Столь же горячо об этом произведении Иванова отзовутся позднее и другие члены славянофильского кружка. Хомяков, подобно Чижову, увидит в «Явлении Мессии» новый уровень искусства. По его мнению, картина эта выражает не единичную сущность, но общую суть всего народа. Иванов является «в живописи тем же, что Гоголь в словесности и И. Киреевский в философском мышлении». В подобных шедевру Иванова произведениях «мы, русские, мы все, сдавленные тяжестью своего странного исторического развития, выбалтываем себе выражение и сознание». Картина Иванова, считал Хомяков, — произведение эпическое, ее можно сравнить лишь с «эпосом истинно народным». Та степень простоты, которой удалось достичь художнику, «встречается только в живописцах до-Леонардовского времени». Именно в верности «детскому», «иконописному» искусству и состоит новаторство Иванова[124].

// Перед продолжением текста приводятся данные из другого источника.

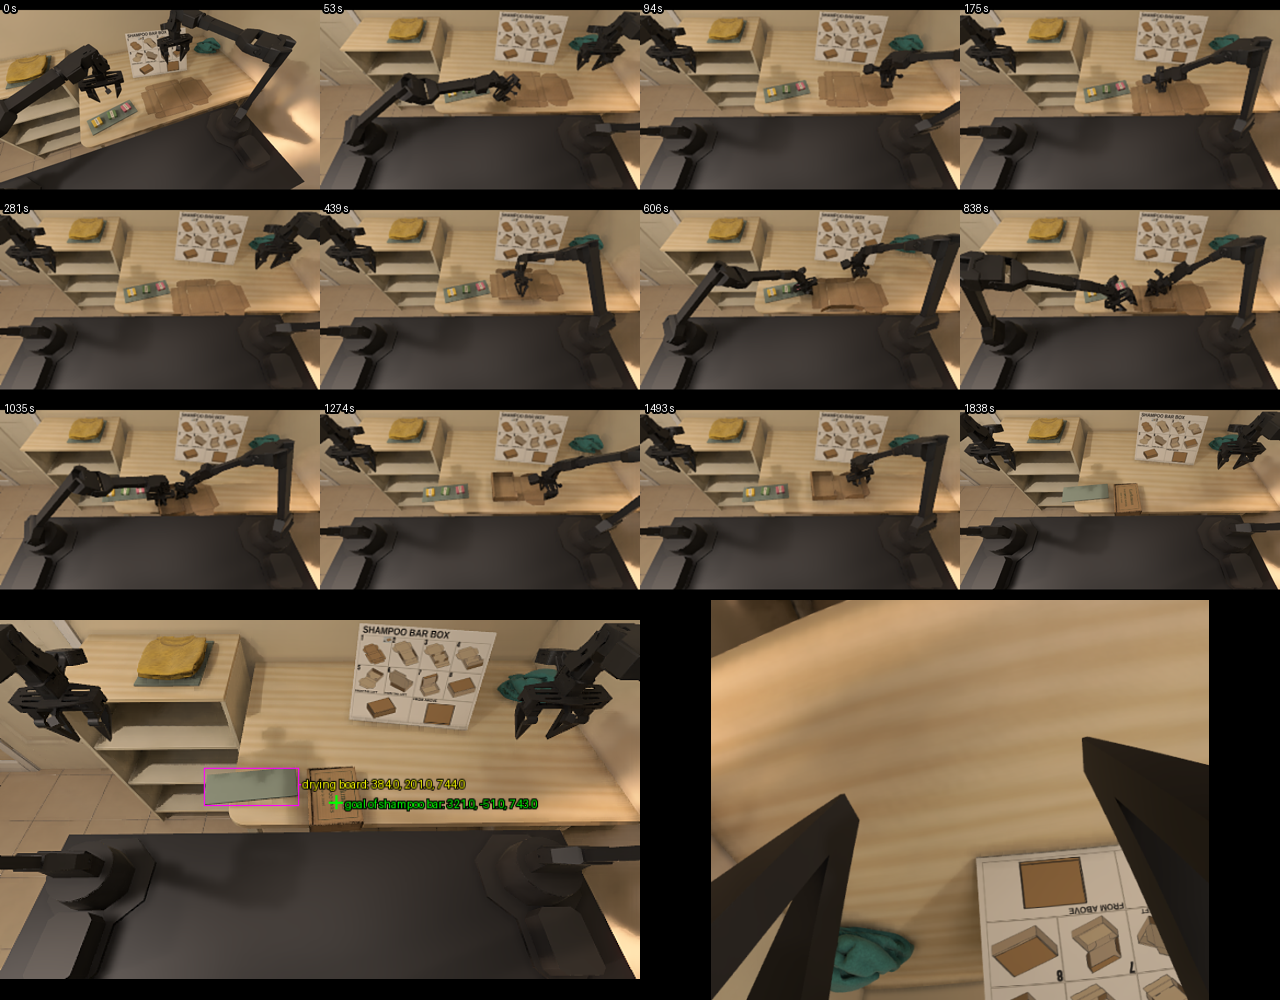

Чижов сформулировал проблему соотношения искусства и христианства — одну из наиболее важных составляющих славянофильской эстетики — еще в Петербурге, заинтересовавшись историей искусств. Соседство в Риме с прославленным немецким художником Фридрихом Овербеком, автором вышедшего в 1840 году труда «Торжество религии в искусстве», посещение его мастерской и личное знакомство дали новый стимул размышлениям на эту тему.
Овербек основал в Италии братство «назарейцев», немецких и австрийских живописцев-романтиков, по идейным соображениям перешедших из протестантизма в католичество. Они уподобляли себя первым ученикам Иисуса из Назарета и считали своим покровителем евангелиста Луку, первого иконописца. «Назарейцы» стремились выразить в своем творчестве простоту и цельность христианского чувства, подражая художникам раннего Возрождения. «Благодаря им, — писал Чижов в своей статье „Джованни Анджелико Фиезолийский: Жизнеописание“, — мы открыли имена Перуджино, учителя Рафаэля, Доменика Гирландайо, Мазаччо, но более всего научились восхищаться едва земною чистотою произведений фра Беато Анджелико»[125].
Однако, по мнению Чижова, в творчестве «назарейцев» наглядно отразилась непреодолимая субъективность католицизма, подменявшая теплоту истинно христианского верования своеволием рационализма. Соотношение традиционной православной иконописи и западной религиозной живописи разрешалось в пользу «отечественного средневековья». Только русская икона создавала единство образа-молитвы. Только она сохранила в неприкосновенности верность преданию. Следовательно, и художнику XIX века надлежит подняться со степени
«Искусство, — писал в это время Константин Аксаков, — есть язычество и несовместимо с жизнью христианскою… В нашей русской жизни, верою Православною основанной, оно быть, как искусство, самостоятельно не может: оно может принять лишь служебный характер, как принимает оно в иконописи»[126].
Чижов пытался определить, где проходит рубеж между личностью художника, искусством и велением Церкви, и приходил к выводу, что иконопись, выражая чувства религиозной общины, лишена индивидуального своеобразия, личностного переживания и потому наиболее полно и совершенно воплощает присущие русскому народу чувства глубокой религиозности и общинности. Именно она является исконным, природным для русского народа искусством. Чижов обращался к авторитету «Стоглава» 1551 года, наставлявшего иконописцев «отвергнуться в себе самом» и блюсти высоту нравственности: «Подобает быти живописцу смиренну, кротку, благоговейну… наипаче же хранить чистоту душевную и телесную со всяким опасением».
«Иконопись ждет человека и ждет с нетерпением»[127], — провозглашал Чижов. Именно в творчестве Иванова уловил Федор Васильевич развитие древнерусской иконописной традиции. Он призывал художника быть творцом нового направления в живописи, возвращающей ее к простоте линий старых мастеров. «Пусть картины украшают стены салонов и гостиных, но им не место в церкви», — утверждал он. «… Какая должна быть у нас иконописная живопись? по моему крайнему убеждению, непременно старообрядская, то есть верная древним преданиям»[128], — и в качестве образцов посылал Александру Андреевичу древние раскольничьи иконы.